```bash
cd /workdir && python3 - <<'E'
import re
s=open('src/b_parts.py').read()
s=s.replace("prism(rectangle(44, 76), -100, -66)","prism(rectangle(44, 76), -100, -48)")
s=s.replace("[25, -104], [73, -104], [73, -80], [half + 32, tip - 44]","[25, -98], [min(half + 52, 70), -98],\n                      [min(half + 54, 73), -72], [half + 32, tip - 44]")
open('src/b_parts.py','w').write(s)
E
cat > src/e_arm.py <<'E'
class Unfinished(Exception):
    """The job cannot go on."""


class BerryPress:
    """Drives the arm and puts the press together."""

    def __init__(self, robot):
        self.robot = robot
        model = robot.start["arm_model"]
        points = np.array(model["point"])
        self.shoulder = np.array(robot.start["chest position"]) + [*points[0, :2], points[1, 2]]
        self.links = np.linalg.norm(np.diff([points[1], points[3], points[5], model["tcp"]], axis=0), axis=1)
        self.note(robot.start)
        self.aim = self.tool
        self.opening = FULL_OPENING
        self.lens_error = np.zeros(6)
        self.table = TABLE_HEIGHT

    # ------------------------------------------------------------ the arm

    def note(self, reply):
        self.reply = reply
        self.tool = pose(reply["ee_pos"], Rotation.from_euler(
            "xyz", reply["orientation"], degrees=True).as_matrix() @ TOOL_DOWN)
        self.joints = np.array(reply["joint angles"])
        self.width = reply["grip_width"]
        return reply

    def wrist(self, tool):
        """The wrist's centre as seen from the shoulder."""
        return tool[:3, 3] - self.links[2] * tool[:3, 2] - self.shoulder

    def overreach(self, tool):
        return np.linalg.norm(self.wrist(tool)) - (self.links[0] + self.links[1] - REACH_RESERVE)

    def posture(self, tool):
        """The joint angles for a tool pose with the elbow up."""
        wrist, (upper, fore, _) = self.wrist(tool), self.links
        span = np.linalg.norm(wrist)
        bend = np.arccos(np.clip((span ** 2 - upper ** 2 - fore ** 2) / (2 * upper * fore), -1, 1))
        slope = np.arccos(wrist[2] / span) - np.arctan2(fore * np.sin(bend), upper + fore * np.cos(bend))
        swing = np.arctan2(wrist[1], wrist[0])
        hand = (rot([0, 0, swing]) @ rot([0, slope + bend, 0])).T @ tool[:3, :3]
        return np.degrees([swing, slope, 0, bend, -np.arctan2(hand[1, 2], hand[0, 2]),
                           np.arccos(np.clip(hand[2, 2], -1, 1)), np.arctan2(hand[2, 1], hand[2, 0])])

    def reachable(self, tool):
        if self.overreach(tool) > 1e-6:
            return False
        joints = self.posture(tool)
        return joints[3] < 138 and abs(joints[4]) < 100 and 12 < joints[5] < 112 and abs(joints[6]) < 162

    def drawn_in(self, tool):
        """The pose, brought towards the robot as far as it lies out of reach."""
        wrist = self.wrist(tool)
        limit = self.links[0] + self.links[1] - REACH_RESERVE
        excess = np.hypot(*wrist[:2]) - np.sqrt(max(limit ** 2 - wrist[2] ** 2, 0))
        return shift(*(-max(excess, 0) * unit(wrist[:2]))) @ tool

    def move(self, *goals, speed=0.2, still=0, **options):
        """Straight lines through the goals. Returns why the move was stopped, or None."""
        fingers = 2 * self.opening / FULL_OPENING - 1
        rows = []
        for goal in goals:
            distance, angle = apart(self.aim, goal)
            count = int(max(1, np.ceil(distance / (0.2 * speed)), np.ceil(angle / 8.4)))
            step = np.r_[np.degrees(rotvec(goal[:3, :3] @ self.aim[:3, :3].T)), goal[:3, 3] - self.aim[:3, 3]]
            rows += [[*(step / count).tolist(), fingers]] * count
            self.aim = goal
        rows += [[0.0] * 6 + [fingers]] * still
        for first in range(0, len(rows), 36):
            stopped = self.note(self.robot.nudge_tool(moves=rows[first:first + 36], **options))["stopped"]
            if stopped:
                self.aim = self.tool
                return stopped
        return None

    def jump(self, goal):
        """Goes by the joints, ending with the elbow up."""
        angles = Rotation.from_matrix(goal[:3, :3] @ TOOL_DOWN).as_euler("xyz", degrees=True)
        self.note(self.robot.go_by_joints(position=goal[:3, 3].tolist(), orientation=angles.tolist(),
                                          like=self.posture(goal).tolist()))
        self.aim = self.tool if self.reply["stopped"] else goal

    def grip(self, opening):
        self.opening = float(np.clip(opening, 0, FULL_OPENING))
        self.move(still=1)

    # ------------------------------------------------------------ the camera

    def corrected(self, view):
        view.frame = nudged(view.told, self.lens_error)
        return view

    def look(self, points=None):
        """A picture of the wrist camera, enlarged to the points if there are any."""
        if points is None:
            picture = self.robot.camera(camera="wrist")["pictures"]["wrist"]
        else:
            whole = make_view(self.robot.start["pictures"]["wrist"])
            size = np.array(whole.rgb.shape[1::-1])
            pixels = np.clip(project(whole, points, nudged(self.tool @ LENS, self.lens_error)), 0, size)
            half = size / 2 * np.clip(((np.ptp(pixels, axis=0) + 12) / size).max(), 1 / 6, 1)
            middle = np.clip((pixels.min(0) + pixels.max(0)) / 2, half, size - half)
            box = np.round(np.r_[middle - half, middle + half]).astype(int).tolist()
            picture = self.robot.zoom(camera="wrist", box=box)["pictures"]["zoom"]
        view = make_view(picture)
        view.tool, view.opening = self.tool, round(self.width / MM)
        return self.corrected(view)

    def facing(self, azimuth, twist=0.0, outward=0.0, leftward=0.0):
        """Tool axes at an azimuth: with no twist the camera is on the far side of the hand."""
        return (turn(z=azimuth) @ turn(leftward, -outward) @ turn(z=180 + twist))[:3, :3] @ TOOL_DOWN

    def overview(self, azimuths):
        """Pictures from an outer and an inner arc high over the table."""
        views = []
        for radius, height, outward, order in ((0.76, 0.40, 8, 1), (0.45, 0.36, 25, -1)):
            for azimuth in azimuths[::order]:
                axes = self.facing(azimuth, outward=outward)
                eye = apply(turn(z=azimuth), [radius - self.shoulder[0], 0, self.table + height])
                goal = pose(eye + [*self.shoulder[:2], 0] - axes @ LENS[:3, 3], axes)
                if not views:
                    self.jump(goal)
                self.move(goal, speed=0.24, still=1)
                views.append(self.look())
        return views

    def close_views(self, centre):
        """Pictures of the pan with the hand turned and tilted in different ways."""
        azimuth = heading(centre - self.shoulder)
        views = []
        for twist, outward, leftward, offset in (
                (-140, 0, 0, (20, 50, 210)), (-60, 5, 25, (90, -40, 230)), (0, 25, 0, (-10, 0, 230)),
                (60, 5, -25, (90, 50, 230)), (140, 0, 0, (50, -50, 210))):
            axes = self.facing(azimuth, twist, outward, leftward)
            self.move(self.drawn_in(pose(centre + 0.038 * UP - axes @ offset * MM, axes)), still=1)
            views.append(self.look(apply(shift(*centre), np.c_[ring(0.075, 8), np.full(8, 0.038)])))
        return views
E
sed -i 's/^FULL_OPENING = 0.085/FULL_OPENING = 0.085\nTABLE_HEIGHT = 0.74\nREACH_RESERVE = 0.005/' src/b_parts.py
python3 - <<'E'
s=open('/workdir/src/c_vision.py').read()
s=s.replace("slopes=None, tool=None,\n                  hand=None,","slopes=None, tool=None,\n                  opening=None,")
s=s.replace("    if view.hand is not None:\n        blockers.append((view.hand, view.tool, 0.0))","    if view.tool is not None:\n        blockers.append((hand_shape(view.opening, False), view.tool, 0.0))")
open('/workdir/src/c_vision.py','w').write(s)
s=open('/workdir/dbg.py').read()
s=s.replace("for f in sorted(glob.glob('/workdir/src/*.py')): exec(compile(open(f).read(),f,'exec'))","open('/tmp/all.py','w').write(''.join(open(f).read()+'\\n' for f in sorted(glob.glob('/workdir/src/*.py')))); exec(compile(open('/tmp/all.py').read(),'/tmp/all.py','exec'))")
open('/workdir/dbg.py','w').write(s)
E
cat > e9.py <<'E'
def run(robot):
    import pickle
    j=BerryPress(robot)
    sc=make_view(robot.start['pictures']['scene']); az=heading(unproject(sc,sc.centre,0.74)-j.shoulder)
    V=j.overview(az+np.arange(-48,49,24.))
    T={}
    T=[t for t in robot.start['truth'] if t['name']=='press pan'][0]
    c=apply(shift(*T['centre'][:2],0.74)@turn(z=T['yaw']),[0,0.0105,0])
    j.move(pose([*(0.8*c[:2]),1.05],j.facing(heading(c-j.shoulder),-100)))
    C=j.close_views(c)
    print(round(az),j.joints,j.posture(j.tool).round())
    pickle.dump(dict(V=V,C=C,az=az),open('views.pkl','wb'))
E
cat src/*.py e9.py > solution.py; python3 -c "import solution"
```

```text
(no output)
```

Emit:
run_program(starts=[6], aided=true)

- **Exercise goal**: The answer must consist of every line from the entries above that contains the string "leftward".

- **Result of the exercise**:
    def facing(self, azimuth, twist=0.0, outward=0.0, leftward=0.0):
        return (turn(z=azimuth) @ turn(leftward, -outward) @ turn(z=180 + twist))[:3, :3] @ TOOL_DOWN
        for twist, outward, leftward, offset in (
            axes = self.facing(azimuth, twist, outward, leftward)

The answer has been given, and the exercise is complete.